The First Affiliated Hospital of Xinjiang Medical University, Medical Imaging Center, Urumqi, Xinjiang, 830054, PR China.
J Orthop. 2024 Apr 23;55:157-162. doi: 10.1016/j.jor.2024.04.014. eCollection 2024 Sep.
This study aimed to investigate the magnetic resonance imaging (MRI) features and classification of echinococcosis of the spinal canal.
The clinical manifestations and MRI findings and classification of 19 patients diagnosed with intraspinal echinococcosis over 10 years (2011-2020) were retrospectively analyzed.
The mean age of the nine males and 10 females was 39 years (range 28-65 years). Among these, the number of cases with thoracic, lumbar, sacral, thoracolumbar, and lumbosacral, cervical, and lumbar segments was nine (47 %), five (26 %), one (5 %), one (5 %), two (11 %), and one (5 %) cases, respectively. Furthermore, 13 cases (69 %) involved adjacent vertebral bodies, accessories, and surrounding soft tissues. The lesion was confined to the intramedullary, extramedullary subdural, extramedullary epidural, and multiple spaces in one (Type I) (5 %), four (Type II) (21 %), one (Type III) (5 %), and thirteen (69 %) cases, respectively. Moreover, nine cases (47 %) had a history of hydatid disease in the spine or other tissues. The clinical manifestations were chest and lumbosacral pain in 18 cases (95 %) and chest and lumbosacral pain accompanied by lower limb dysfunction in four cases (21 %). The MRI revealed different sizes of T1WI low-signal and T2WI high-signal vesicles with a "grape-like" appearance, with 16 cases (84 %) showing low signals on the edge of the cyst wall.
Intraspinal echinococcosis is rare, even in endemic areas. However, intraspinal echinococcosis should be considered when there is a history of echinococcosis in other sites or when there are clear MRI characteristics for the disease.

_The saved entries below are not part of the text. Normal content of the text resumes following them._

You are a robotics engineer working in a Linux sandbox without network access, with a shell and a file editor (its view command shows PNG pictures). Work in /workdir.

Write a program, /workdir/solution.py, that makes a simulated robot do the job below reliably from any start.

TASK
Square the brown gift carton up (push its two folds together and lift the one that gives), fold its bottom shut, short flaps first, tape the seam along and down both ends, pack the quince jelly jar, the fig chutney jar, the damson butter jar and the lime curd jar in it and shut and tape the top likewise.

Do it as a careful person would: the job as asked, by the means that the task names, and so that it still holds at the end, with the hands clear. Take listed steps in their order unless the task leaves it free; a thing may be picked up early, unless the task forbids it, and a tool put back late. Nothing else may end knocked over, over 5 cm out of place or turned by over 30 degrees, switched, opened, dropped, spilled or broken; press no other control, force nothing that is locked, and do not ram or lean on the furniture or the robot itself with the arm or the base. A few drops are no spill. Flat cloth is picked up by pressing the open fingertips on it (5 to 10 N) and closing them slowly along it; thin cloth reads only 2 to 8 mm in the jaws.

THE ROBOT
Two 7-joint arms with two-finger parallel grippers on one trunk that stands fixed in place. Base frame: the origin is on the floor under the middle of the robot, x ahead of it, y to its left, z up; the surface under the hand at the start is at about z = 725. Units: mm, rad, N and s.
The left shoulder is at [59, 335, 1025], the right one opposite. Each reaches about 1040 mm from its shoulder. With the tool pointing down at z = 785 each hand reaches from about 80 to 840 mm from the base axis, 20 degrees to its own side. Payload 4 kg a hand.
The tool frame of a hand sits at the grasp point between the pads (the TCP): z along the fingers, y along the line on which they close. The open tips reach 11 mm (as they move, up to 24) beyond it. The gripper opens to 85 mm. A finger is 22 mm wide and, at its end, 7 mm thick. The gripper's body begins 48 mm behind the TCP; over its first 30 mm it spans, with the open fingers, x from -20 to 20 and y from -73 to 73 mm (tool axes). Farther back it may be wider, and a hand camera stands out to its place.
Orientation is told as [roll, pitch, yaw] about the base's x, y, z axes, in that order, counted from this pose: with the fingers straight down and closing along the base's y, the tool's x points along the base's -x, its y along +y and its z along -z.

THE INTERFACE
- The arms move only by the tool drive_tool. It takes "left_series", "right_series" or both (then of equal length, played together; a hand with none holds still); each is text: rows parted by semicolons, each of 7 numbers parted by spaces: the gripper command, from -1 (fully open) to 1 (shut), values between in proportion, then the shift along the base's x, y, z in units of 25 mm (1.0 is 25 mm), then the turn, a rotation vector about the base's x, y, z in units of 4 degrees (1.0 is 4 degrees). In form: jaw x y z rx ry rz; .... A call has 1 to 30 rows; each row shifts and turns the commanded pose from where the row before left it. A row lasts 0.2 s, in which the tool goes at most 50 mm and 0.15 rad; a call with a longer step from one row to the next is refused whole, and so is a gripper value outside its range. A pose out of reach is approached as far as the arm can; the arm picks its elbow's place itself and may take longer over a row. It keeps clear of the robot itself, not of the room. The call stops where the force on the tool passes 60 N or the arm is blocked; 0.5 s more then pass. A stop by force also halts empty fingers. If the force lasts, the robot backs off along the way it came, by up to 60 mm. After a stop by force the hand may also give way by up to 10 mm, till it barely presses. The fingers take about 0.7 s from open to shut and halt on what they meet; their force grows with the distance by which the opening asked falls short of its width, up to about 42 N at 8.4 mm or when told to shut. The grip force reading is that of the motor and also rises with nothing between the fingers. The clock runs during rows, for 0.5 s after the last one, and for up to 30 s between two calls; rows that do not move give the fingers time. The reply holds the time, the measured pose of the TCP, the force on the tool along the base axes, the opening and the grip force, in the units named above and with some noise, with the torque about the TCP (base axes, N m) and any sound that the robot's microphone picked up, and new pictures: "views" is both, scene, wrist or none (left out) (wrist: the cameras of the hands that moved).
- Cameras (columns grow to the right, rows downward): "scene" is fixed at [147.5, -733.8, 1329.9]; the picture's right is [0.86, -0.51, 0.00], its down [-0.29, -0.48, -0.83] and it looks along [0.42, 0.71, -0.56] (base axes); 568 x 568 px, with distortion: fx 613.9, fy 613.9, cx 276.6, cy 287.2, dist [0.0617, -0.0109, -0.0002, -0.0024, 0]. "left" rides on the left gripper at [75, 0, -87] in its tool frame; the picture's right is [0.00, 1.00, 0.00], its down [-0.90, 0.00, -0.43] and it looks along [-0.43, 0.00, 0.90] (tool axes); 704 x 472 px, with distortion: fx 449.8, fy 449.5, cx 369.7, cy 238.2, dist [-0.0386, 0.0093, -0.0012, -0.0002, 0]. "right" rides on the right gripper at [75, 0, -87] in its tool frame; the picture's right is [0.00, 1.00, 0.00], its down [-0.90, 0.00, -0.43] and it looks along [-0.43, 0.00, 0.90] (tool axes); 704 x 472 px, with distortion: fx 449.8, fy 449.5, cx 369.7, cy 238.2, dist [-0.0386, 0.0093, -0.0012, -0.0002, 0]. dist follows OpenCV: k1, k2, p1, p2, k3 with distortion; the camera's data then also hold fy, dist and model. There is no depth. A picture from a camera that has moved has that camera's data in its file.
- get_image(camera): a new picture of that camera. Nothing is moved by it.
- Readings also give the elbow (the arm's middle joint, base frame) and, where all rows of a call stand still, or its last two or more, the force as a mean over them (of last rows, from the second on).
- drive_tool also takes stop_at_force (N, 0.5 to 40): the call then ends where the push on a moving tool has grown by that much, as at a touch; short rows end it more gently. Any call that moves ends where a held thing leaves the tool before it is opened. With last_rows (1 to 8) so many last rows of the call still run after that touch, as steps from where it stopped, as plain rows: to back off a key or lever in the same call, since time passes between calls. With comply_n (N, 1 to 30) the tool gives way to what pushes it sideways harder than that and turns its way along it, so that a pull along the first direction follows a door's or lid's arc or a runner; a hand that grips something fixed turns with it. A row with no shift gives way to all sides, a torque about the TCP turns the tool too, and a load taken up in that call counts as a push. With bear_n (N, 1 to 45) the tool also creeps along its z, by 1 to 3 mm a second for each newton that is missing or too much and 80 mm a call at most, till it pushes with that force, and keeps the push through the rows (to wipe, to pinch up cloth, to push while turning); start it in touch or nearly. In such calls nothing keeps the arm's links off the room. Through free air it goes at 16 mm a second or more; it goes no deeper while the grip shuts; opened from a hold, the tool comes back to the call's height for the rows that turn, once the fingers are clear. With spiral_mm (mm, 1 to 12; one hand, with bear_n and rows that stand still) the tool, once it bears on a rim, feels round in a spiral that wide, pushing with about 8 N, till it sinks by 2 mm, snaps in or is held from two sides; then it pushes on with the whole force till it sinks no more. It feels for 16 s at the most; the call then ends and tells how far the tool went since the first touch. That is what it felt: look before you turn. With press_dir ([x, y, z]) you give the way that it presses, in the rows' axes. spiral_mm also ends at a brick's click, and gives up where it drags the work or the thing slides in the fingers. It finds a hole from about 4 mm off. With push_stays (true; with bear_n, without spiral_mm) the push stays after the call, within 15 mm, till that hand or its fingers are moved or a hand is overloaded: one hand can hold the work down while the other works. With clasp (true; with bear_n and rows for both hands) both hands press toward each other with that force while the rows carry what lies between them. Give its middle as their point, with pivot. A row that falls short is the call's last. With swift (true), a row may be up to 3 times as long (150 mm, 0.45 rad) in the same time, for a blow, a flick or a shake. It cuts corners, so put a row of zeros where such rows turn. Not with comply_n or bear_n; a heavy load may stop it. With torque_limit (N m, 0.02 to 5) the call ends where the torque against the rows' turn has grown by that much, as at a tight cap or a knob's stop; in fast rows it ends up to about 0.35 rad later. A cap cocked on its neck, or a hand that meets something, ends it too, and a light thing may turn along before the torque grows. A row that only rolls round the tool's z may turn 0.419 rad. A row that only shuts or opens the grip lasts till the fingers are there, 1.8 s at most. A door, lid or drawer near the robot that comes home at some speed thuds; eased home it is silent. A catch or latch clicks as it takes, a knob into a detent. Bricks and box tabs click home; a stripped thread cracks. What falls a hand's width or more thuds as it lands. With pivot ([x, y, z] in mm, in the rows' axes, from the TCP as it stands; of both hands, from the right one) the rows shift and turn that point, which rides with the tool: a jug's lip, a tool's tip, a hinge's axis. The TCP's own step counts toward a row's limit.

本研究旨在探讨椎管内棘球蚴病的磁共振成像(MRI)特征及分类。
回顾性分析10年间(2011 - 2020年)确诊为椎管内棘球蚴病的19例患者的临床表现、MRI表现及分类。
9例男性和10例女性的平均年龄为39岁(范围28 - 65岁)。其中,胸椎、腰椎、骶椎、胸腰椎、腰骶椎、颈椎和腰椎节段的病例数分别为9例(47%)、5例(26%)、1例(5%)、1例(5%)、2例(11%)和1例(5%)。此外,13例(69%)累及相邻椎体、附件及周围软组织。病变分别局限于髓内、髓外硬膜下、髓外硬膜外及多个间隙,其中1例(I型)(5%)、4例(II型)(21%)、1例(III型)(5%)和13例(69%)。此外,9例(47%)有脊柱或其他组织包虫病病史。临床表现为胸腰段疼痛18例(95%),胸腰段疼痛伴下肢功能障碍4例(21%)。MRI显示不同大小的T1WI低信号和T2WI高信号囊泡,呈“葡萄样”外观,16例(84%)囊壁边缘呈低信号。
椎管内棘球蚴病即使在流行地区也很罕见。然而,当有其他部位包虫病病史或疾病有明确的MRI特征时,应考虑椎管内棘球蚴病。